Just uploaded a hollowed octagon.

In the menu edit build I read:

1 object (1 prim, 49 prim equivs) selected.

Physics wheight 48,7 - Render cost 70

 

I rezzed it at my enabled for Mesh sim (Magnum server), and saw in about land that the primcount of the item seems to be = 49

If I properly understood, is the primcount of a Mesh in the words: 
 "49 prims equivs"
 ?

So for example if a person has a 1024 land with 234 prims available, after rezzing the octagon, as swimmingpool maybe, more then 1/5 of the available prims are gone. 

Since the PE is calculated from the MAXIMUM of the three values "Physics weight", "Server weight" and "Upload weight", in your case it is the physics weight which makes the trouble.

The easiest way to step out of this problem is by given your object a custom physics shape during upload. If your object not even needs physics at all, you can get away with something very simple, like just a triangle for example. then the physics costs go down to near zero and now either the "Server Weight" or the "Upload Weight" will rule the PE.

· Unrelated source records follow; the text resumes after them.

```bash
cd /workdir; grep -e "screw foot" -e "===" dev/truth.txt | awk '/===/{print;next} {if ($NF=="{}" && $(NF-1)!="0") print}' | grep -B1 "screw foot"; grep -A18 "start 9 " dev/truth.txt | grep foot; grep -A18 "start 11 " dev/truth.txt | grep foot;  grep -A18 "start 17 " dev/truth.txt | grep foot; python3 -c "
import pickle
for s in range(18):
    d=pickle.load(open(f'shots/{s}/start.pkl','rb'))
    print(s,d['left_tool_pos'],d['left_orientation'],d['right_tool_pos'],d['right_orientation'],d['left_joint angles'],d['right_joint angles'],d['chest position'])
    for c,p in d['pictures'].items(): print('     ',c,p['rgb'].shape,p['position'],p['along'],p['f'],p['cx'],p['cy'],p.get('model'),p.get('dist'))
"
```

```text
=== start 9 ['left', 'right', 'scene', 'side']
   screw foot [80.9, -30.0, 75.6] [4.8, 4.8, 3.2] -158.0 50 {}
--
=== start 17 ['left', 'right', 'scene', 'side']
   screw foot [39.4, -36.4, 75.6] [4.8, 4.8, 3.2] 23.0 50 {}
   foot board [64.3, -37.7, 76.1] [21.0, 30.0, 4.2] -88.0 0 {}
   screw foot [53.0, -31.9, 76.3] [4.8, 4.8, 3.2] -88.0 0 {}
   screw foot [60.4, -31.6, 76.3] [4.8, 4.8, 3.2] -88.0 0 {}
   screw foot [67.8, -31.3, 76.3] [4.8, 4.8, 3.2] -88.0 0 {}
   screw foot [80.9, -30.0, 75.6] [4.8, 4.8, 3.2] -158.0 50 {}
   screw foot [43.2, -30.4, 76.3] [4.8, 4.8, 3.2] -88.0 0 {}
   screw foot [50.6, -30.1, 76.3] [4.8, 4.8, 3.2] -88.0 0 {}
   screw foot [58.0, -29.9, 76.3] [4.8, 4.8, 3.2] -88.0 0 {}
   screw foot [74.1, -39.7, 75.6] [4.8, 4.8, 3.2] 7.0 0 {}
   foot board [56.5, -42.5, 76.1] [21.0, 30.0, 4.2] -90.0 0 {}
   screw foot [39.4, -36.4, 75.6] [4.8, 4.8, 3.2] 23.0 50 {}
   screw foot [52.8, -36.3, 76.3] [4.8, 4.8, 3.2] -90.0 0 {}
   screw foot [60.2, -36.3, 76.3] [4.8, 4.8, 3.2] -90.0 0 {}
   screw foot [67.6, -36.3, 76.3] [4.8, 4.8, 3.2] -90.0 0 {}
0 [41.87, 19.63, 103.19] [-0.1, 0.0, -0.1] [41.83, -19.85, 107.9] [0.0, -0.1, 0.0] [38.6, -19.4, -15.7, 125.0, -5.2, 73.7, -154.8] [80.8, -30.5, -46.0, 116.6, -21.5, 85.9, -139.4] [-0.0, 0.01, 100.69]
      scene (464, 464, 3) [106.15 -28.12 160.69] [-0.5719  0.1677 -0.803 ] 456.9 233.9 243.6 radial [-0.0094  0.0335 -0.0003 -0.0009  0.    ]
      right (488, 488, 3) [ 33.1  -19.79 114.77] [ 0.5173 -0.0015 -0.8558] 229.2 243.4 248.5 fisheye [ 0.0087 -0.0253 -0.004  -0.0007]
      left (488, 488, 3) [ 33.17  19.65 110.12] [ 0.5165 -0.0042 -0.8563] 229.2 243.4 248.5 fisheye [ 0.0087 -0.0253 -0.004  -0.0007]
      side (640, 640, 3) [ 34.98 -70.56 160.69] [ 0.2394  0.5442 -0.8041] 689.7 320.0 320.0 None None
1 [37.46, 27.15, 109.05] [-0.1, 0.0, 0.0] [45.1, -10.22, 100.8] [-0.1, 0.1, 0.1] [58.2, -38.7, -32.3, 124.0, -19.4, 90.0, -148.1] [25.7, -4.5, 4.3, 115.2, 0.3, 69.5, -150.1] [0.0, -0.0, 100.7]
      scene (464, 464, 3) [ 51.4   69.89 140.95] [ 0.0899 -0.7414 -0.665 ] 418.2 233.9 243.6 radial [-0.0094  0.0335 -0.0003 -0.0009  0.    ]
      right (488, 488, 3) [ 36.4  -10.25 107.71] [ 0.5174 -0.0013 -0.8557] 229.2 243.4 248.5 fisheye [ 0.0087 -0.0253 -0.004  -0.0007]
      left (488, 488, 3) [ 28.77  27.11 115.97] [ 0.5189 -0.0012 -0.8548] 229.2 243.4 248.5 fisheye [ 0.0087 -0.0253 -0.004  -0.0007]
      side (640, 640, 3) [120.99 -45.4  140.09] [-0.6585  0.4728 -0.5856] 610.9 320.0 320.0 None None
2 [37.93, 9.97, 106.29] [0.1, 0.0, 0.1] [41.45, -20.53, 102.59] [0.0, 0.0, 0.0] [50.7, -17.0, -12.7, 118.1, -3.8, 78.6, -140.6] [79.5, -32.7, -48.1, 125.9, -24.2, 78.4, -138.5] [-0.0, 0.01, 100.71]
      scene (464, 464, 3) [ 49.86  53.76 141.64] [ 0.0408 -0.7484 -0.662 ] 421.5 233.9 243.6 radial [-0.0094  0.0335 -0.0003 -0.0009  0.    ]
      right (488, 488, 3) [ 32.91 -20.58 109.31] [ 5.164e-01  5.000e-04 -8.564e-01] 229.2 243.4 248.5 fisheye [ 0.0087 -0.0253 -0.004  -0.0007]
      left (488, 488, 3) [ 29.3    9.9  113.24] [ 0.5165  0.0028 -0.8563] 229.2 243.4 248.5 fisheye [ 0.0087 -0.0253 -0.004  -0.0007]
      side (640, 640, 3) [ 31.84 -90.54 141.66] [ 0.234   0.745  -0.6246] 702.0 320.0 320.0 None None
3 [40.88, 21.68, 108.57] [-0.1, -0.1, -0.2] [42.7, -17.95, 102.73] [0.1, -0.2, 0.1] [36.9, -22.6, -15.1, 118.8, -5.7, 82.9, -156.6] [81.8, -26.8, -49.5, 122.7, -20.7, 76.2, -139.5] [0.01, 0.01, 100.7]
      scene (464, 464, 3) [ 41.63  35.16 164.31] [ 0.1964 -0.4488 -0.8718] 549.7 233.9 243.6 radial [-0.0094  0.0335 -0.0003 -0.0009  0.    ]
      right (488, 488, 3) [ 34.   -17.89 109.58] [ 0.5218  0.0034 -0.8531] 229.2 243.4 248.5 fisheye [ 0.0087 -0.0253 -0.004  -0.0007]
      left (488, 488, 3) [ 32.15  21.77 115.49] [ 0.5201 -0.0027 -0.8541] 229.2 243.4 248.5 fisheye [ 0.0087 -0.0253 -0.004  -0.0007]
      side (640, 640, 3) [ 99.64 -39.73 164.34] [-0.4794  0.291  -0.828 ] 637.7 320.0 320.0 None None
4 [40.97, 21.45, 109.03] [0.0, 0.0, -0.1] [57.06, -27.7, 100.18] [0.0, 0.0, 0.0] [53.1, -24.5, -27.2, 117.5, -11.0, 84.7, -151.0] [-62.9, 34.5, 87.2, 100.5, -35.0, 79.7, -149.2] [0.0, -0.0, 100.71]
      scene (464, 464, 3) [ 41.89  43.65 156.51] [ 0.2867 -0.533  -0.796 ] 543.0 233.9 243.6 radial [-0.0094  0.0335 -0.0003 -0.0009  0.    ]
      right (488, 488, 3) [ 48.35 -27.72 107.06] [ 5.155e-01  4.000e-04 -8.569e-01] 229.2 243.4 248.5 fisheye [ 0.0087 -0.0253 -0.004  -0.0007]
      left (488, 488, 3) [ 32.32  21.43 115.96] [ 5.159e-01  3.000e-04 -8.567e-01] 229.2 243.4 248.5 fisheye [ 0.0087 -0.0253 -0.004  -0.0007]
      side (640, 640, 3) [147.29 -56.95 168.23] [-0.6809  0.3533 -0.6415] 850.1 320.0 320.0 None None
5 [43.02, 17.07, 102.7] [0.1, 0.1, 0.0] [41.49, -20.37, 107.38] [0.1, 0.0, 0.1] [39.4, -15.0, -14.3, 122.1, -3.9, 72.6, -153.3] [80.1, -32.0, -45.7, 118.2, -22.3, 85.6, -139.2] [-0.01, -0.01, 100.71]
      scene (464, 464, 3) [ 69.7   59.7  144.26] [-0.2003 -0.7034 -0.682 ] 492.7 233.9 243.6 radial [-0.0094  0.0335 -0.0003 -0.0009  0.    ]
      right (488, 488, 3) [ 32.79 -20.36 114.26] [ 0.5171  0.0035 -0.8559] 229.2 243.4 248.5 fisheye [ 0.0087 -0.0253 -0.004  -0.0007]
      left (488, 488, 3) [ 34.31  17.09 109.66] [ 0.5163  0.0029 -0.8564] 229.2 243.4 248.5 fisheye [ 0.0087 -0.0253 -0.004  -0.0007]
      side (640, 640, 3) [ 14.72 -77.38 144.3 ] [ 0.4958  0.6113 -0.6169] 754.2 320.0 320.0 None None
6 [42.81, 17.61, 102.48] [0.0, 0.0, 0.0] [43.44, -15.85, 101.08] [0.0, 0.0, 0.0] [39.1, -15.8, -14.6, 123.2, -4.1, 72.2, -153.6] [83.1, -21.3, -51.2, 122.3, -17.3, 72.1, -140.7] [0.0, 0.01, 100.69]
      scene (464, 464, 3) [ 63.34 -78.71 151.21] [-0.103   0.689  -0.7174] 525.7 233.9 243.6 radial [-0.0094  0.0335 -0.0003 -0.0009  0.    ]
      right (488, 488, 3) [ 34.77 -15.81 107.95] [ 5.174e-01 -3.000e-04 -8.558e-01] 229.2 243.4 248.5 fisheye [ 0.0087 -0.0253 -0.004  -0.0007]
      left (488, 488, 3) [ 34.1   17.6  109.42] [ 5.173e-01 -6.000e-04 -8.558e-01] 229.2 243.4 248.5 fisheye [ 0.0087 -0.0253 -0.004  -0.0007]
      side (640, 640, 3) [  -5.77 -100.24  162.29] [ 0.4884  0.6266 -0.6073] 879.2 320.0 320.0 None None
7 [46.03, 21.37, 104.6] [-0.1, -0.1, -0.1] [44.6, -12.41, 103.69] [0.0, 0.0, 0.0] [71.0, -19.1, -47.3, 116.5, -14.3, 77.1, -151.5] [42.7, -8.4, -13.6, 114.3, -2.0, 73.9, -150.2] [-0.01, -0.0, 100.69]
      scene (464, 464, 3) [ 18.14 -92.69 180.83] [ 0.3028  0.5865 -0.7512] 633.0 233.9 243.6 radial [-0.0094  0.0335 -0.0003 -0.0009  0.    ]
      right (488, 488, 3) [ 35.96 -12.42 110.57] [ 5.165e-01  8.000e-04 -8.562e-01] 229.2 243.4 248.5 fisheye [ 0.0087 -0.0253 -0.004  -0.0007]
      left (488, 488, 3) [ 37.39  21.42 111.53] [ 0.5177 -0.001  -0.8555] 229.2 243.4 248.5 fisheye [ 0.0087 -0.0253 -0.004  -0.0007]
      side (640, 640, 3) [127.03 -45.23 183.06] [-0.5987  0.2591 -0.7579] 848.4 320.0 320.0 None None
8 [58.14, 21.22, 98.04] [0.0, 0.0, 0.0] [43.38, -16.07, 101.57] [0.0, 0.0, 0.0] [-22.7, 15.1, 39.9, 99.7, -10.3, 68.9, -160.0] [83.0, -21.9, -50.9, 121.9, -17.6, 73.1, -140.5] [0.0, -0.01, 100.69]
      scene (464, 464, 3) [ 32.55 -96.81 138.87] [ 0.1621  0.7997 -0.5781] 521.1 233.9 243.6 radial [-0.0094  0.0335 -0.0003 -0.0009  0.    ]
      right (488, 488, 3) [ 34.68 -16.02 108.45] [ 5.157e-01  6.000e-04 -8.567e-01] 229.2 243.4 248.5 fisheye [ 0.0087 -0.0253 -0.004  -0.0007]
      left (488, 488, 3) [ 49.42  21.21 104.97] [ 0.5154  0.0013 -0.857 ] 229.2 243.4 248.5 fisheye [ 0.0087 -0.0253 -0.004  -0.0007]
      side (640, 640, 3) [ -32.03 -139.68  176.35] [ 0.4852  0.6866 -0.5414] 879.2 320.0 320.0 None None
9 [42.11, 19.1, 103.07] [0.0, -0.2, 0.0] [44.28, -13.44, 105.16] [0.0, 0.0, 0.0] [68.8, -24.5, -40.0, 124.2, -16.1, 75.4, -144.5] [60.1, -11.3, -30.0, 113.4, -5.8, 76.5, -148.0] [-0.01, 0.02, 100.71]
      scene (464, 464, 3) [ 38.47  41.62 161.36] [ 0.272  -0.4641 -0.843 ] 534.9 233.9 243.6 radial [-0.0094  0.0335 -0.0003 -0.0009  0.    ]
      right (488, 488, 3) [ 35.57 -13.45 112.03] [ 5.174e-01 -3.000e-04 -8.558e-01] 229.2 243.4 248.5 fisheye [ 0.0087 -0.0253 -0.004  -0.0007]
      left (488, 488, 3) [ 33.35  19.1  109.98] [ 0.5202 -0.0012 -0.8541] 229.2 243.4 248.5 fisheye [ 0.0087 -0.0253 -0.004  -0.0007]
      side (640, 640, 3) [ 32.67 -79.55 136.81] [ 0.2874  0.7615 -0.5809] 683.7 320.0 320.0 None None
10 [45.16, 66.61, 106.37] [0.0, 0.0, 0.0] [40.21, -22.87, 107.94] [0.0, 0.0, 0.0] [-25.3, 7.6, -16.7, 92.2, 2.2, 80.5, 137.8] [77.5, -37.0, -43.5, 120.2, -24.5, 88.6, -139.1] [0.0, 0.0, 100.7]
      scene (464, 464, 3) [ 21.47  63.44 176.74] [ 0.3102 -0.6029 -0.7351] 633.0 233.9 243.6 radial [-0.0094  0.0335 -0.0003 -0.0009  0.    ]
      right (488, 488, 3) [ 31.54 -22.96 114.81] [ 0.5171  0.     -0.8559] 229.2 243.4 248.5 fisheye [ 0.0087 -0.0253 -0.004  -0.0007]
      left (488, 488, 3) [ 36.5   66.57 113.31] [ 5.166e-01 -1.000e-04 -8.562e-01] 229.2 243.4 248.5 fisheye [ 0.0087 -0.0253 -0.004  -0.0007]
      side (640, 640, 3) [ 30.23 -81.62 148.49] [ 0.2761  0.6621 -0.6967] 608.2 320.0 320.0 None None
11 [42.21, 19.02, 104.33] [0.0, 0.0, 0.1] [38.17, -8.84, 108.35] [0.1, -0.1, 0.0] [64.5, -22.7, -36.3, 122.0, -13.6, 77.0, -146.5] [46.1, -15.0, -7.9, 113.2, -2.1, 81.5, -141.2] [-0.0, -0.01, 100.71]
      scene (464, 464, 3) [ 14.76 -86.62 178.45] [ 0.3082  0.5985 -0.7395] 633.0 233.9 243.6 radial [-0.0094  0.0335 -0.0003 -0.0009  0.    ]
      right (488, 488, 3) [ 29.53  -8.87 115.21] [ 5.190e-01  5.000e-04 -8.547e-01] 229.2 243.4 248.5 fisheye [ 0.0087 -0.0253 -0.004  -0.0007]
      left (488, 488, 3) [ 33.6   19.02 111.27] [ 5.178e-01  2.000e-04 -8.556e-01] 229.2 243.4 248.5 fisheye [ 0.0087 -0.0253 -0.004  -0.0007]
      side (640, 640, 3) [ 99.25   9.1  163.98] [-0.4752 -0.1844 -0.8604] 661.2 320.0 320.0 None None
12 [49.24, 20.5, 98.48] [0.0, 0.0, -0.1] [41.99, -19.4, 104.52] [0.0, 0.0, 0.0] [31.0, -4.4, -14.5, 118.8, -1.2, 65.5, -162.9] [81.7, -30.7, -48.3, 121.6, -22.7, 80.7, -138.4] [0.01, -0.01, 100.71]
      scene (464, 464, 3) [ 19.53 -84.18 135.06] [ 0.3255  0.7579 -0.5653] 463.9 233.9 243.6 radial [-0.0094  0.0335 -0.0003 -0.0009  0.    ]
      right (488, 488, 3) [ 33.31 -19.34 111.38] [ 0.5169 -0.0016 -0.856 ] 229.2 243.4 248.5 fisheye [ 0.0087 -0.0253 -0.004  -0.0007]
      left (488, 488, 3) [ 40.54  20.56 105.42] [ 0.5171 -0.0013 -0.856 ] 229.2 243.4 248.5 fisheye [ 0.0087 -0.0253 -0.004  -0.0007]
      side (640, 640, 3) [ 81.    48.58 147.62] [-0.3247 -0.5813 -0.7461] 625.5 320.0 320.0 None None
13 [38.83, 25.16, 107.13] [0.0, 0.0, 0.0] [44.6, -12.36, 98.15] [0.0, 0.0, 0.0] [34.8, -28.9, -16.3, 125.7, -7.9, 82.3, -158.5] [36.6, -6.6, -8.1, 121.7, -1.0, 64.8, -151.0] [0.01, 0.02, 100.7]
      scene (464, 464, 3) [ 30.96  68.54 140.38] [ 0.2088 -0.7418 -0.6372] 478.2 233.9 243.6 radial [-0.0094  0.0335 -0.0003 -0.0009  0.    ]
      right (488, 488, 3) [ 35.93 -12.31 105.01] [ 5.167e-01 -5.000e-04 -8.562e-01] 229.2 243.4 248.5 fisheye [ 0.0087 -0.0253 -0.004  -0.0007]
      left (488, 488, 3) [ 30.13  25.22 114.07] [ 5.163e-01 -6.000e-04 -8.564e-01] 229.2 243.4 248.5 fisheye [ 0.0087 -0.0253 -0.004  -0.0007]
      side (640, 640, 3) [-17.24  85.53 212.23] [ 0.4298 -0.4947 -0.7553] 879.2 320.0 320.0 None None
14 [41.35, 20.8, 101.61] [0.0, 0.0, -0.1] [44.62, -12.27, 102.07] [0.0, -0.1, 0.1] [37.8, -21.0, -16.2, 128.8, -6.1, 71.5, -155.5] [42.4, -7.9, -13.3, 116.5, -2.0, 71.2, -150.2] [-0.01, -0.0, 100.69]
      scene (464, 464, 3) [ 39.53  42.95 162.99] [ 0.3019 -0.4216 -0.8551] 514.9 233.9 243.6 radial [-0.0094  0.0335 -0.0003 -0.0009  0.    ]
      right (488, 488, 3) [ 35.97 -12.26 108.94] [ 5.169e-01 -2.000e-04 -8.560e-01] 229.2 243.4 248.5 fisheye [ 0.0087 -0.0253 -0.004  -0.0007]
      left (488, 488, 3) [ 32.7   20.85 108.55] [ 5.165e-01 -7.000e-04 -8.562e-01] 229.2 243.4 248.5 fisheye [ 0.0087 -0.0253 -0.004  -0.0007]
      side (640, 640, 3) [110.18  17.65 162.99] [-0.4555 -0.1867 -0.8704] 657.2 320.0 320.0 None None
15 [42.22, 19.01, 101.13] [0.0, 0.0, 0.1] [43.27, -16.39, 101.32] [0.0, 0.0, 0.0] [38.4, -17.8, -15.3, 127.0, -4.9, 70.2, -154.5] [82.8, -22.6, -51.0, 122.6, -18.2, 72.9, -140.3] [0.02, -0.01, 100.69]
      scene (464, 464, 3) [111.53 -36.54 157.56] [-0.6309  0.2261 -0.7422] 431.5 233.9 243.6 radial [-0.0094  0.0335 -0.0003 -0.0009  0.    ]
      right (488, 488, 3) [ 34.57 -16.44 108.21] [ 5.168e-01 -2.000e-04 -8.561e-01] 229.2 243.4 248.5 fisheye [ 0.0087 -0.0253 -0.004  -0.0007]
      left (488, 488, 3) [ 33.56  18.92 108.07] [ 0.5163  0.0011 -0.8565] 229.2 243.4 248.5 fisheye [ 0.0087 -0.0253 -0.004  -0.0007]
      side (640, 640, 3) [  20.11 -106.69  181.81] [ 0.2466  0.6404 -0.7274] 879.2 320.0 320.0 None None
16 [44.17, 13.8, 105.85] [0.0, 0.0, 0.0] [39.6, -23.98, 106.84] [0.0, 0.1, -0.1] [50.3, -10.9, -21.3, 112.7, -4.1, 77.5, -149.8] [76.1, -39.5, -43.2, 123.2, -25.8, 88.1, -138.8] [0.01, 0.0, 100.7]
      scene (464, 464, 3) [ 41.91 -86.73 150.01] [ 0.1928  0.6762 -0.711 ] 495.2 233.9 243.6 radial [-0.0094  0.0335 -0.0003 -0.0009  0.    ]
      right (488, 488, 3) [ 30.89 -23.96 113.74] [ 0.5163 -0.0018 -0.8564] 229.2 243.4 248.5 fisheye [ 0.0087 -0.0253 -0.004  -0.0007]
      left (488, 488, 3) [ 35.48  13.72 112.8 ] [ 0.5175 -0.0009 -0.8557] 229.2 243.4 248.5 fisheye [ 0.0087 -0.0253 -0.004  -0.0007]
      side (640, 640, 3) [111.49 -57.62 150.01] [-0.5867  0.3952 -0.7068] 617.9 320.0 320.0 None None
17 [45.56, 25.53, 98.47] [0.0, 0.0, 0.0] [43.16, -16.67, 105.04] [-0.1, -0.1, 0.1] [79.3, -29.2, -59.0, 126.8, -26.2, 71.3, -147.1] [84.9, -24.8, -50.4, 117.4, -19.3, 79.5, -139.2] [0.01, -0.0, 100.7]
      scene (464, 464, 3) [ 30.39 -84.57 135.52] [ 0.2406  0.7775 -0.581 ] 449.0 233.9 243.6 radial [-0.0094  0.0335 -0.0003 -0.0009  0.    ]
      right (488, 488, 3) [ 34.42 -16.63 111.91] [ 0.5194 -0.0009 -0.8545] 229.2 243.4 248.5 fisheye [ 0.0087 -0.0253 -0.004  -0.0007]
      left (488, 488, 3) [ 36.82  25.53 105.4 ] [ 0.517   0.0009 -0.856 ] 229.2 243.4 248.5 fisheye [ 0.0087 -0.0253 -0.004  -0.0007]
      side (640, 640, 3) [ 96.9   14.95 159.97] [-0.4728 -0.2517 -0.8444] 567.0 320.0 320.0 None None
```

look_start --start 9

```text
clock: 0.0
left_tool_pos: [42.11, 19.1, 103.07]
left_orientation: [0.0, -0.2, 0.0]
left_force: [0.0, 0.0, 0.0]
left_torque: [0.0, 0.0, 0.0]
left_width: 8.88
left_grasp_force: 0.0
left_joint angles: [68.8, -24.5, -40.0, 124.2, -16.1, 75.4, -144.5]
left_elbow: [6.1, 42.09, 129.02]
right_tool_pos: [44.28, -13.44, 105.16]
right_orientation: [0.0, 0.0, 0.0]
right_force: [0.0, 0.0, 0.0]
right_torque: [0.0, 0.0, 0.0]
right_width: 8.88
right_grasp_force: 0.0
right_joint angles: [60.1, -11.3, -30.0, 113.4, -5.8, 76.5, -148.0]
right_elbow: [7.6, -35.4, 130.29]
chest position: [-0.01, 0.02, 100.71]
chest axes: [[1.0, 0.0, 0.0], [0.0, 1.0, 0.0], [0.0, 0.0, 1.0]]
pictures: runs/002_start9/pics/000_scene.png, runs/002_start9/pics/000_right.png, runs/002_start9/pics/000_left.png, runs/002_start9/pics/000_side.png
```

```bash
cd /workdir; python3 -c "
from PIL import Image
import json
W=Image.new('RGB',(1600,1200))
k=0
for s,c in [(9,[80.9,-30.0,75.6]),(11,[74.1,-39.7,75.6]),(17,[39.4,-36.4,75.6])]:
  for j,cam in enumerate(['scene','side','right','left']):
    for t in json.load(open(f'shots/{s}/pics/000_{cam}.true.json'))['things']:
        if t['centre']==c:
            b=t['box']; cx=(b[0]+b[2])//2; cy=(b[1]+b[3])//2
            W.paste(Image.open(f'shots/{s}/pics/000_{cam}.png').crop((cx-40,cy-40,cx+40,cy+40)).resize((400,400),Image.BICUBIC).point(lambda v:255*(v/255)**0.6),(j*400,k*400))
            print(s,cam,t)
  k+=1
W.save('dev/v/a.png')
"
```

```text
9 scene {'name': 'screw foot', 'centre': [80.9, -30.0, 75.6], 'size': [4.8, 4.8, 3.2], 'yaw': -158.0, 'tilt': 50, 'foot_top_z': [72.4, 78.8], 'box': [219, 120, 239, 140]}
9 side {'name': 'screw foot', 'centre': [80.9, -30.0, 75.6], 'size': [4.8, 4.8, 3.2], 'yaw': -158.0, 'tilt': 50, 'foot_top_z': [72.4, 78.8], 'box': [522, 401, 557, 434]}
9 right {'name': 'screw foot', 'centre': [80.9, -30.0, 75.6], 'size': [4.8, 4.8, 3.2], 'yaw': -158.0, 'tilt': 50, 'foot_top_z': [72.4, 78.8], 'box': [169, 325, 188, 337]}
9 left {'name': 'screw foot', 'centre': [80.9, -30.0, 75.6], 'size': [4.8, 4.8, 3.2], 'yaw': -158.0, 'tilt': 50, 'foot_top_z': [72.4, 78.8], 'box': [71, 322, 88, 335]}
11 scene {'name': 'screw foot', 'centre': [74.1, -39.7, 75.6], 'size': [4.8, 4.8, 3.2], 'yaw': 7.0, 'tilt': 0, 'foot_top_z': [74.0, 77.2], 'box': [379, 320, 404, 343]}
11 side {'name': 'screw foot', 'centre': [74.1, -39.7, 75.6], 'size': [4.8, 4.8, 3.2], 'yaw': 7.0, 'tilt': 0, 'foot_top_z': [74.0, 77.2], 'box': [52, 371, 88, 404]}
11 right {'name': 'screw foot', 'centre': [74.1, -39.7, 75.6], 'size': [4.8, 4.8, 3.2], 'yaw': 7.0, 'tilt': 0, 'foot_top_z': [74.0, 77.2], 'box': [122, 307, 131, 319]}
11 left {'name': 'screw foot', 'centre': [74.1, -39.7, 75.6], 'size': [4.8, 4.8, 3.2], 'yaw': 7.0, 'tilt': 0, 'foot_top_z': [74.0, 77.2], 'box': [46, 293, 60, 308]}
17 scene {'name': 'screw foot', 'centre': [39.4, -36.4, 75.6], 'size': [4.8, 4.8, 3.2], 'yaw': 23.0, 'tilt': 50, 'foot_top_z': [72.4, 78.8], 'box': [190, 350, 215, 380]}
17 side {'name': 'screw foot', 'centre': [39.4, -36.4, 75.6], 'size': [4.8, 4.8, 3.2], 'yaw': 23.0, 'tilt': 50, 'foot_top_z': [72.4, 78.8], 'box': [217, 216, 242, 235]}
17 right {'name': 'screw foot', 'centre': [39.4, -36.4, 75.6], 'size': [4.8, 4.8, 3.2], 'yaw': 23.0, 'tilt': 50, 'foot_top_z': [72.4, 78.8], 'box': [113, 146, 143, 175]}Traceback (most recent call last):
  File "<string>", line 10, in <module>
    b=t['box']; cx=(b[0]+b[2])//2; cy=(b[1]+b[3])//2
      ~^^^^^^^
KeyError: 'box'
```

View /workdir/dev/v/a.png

If you need physics on your object, consider to use a minimal shape like for example just the objects bounding box. You can use a siple cube (8 vertices, 6 quads ) for example. As far as i can tell, it will be automatically adjusted to scale to the true bounding box. So you could make a "one fits all" minimal physics shape for all your future mesh projects...

Another approach would be to go to the physics tab, there select "create physics shape from "LOWEST" LOD...

And finally you could simply create a linkset where the base object is a simple invisible cube and the mesh is a child of the cube. Then disable physics on the mesh and you get the physics cots of the cube (which is not as low as it would be if you probvided your own bounding box as explained above).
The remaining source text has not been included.